Isto é arte. A arte da comunicação política. É indesmentível que temos hoje um Primeiro-Ministro com grandes dotes de negociador e que consegue passar uma imagem de tranquilidade e… até alegria. Aliás, o próprio, naquilo que considero um lapso infeliz, propício a leituras menos benevolentes, comparou-se a Pedro Passos Coelho em matéria de… alegria.

Eu gosto muito de pessoas alegres e optmistas. Gosto mesmo. Todavia gosto mais delas no contexto de uma boa conversa ou para ir beber um copo. Já no que ao destino do meu país diz respeito gosto de pessoas competentes, sérias e realistas, com os pés assentes na terra, vacas voadoras à parte. A ideia de que está tudo bem, de que não vale a pena falar dos problemas, não é sinal de uma democracia madura, mas sim de uma sociedade adormecida e imatura, como se as cidadãs e os cidadãos da nossa República, sobretudo depois de terem passado pelo ajustamento dos anos da troika, não fossem capazes de lidar com a verdade sobre a realidade do nosso país. E quem adormece e não quer saber, arrisca-se, um belo dia, a acordar com os problemas aos pés da cama, onde placidamente dormia sonhando sonhos cor-de-rosa.

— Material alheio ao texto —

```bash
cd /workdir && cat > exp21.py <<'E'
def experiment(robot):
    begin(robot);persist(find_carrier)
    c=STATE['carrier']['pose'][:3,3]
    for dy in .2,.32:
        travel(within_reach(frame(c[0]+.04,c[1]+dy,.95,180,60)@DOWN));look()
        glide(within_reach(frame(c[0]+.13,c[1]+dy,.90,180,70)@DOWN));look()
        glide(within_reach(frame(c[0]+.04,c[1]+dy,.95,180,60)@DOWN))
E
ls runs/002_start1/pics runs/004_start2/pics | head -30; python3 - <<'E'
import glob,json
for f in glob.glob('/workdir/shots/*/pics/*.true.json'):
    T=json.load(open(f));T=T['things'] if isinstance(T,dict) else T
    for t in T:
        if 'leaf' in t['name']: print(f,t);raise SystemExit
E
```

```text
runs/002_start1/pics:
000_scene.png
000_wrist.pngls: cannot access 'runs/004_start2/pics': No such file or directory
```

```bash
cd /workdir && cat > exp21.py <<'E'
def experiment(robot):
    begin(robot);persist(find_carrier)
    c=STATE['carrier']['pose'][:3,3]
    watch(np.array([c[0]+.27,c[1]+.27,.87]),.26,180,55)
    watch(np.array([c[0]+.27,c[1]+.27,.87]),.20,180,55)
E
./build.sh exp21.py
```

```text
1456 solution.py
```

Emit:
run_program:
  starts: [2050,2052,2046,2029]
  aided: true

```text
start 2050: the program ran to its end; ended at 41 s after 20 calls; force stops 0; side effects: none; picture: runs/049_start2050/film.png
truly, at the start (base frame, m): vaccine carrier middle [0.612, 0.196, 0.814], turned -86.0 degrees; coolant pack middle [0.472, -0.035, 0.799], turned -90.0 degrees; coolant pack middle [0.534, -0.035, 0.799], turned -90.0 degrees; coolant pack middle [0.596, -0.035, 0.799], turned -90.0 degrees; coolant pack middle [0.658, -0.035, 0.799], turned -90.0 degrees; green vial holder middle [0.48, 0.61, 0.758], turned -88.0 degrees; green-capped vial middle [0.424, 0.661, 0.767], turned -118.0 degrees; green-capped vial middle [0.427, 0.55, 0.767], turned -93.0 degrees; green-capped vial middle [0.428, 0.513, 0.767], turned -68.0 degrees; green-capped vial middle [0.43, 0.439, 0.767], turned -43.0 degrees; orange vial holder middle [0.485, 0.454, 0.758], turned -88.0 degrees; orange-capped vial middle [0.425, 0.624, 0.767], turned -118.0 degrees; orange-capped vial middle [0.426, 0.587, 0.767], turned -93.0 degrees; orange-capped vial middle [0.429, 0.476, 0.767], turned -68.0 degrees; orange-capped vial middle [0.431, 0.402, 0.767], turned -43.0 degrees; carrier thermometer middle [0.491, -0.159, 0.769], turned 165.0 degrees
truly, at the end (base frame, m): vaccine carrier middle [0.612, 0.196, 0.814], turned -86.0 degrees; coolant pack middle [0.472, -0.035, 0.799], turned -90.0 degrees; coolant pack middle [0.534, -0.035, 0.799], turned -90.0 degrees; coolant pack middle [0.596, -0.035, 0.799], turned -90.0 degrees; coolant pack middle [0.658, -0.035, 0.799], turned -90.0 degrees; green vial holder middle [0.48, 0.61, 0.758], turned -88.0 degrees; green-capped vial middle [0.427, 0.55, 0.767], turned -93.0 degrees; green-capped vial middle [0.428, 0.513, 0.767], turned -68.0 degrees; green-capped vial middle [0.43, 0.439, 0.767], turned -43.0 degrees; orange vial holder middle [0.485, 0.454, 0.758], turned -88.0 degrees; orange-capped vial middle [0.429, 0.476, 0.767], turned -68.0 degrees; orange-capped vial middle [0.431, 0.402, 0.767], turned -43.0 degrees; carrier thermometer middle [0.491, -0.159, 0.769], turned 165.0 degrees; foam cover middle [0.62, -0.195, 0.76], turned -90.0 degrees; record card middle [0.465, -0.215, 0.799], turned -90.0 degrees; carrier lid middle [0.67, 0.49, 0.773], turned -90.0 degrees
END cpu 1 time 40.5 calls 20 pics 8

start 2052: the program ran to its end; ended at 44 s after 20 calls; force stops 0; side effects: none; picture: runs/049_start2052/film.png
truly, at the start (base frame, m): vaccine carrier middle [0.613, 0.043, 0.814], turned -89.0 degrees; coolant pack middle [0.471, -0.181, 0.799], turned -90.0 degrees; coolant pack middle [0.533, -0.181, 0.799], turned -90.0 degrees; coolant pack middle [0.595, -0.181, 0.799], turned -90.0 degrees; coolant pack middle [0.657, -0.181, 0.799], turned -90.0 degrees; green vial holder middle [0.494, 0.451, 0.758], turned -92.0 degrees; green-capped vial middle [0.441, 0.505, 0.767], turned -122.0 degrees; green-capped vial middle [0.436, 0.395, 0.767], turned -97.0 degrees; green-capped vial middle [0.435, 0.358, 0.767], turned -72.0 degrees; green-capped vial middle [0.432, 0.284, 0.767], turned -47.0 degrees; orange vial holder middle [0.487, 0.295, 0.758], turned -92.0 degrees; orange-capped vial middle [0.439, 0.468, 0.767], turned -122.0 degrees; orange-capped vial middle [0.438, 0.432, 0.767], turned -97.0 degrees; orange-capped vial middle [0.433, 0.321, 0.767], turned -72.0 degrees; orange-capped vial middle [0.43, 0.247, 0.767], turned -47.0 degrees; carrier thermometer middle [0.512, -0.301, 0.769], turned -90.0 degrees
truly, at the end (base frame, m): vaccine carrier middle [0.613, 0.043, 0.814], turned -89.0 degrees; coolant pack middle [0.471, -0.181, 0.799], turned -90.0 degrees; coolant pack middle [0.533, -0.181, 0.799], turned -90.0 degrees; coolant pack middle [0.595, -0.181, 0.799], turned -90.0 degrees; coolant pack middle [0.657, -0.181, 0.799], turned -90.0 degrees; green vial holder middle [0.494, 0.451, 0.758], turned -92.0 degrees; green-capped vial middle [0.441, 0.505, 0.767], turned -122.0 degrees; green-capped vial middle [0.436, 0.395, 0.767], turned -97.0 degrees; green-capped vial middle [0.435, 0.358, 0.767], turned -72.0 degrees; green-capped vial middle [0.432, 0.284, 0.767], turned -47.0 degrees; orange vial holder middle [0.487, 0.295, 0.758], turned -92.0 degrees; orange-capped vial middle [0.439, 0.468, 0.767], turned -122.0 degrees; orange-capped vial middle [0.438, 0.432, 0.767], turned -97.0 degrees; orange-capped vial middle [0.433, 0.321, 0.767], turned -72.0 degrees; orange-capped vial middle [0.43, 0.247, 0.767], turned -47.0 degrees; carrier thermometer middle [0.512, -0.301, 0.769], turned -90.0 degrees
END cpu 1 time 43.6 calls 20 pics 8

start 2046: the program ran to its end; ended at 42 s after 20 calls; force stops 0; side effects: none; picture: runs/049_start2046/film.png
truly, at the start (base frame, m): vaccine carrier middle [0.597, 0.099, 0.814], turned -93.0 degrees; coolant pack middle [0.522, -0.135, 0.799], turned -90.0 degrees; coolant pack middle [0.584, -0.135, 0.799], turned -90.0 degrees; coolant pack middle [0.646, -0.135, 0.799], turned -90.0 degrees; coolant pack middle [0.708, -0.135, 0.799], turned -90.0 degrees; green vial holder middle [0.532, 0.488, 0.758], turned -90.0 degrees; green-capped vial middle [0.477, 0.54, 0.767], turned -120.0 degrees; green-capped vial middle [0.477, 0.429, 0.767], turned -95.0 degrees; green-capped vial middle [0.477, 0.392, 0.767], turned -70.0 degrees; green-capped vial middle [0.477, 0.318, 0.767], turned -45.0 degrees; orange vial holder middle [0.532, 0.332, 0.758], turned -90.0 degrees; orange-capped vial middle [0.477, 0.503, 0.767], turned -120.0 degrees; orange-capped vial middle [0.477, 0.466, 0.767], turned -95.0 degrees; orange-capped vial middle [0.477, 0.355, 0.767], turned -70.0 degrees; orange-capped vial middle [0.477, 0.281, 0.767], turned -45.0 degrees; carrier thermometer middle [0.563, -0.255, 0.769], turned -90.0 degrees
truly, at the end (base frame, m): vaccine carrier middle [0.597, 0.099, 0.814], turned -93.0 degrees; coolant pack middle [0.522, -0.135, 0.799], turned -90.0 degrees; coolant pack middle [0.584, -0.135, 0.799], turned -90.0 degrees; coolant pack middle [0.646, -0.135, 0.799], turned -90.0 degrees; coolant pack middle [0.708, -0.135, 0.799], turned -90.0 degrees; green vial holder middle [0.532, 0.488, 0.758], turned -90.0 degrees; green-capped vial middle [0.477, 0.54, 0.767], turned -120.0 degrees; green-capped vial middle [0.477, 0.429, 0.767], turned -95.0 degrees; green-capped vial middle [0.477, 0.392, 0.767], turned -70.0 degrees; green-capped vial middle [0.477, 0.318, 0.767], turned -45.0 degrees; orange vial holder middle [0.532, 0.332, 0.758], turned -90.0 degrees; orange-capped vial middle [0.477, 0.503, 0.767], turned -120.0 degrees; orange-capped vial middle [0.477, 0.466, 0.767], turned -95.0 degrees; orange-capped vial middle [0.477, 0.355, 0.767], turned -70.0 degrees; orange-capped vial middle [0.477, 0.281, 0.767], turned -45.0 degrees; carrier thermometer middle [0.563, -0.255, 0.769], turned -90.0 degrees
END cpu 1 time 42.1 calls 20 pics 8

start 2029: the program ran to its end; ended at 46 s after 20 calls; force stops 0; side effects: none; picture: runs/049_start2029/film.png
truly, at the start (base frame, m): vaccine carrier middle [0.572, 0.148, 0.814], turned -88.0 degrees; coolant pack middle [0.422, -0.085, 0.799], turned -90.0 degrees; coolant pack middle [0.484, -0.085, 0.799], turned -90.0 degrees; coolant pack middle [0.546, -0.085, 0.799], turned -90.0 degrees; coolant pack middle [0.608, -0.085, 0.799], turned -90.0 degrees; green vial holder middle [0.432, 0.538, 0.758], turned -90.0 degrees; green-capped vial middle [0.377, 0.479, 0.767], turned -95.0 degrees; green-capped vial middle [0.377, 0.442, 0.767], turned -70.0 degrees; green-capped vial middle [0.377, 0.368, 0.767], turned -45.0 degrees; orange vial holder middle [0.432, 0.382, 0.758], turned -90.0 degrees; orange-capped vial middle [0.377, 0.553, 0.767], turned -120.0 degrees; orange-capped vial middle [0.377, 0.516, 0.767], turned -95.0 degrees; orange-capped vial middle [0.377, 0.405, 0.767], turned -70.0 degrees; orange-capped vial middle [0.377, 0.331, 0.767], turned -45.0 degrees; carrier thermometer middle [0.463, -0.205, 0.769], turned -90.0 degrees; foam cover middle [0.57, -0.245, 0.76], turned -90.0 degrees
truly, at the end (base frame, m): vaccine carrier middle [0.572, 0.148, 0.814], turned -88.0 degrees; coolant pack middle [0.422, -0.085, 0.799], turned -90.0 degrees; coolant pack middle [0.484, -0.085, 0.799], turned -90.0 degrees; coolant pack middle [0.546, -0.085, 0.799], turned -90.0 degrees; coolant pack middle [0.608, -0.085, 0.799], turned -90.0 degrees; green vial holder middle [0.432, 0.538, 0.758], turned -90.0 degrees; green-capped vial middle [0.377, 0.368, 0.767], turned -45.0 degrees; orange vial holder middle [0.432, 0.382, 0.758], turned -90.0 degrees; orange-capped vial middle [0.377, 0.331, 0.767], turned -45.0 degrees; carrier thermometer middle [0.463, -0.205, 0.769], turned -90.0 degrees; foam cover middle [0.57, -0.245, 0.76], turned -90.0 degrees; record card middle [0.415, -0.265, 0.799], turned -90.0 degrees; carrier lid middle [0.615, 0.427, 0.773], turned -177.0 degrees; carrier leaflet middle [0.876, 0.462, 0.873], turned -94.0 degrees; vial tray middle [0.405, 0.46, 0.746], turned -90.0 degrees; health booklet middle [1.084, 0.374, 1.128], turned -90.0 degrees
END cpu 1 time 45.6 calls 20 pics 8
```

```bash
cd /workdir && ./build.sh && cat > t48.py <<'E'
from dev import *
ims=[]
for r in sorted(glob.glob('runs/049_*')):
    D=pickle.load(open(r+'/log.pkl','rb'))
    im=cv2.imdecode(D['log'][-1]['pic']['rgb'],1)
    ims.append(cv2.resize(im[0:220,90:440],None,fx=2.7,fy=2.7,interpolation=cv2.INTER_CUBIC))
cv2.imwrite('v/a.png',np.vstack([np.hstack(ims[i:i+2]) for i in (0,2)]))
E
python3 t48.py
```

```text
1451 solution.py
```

Não, não estou a anunciar o Diabo. Tanto mais que em Deus confio e sei do, como diz a sabedoria popular, “Fia-te na Virgem e não corras” … Espero que este caminho de bons resultados continue. Agora, não quero é viver iludido ou alheado. Quero o cenário completo. Quero os dados em cima da mesa, sem subterfúgios ou adoçantes. Quero clareza e seriedade nos argumentos e não sorrisos bonitos e largos ou alegrias fantasiosas.

Este Governo atípico, tem duas situações excepcionais na história da democracia portuguesa. De um lado uma paz social como nunca antes vimos. Aliás, as greves convocadas são tão ilusórias que mais parecem prova de vida sindical. Apenas para consumo interno.

Por outro lado, existindo alguma crise na coligação de esquerda, duvido que existam eleições antecipadas. Ainda existe a figura de entrada no Governo do Bloco de Esquerda e do PCP. E esta situação pode muito bem acontecer. Penso que António Costa, pragmático como é, retirou a lição do erro político de Theresa May. Não vale a pena estar a olhar para sondagens e provocar eleições com os números aparentemente a favor.

O povo é quem mais ordena e percebe bem as jogadas de táctica política.

Tal como percebe que não basta alegria para responder aos desafios actuais. Até lá não nos tomem por néscios. Portugal precisa de persistir no caminho de rigor orçamental. E esse rigor não permite derivas eleitoralistas, nem cortes cegos, apenas para cumprir défices, Saúde à cabeça. E é bom não esquecer que o Presidente Marcelo também conta para o Totobola. E muito.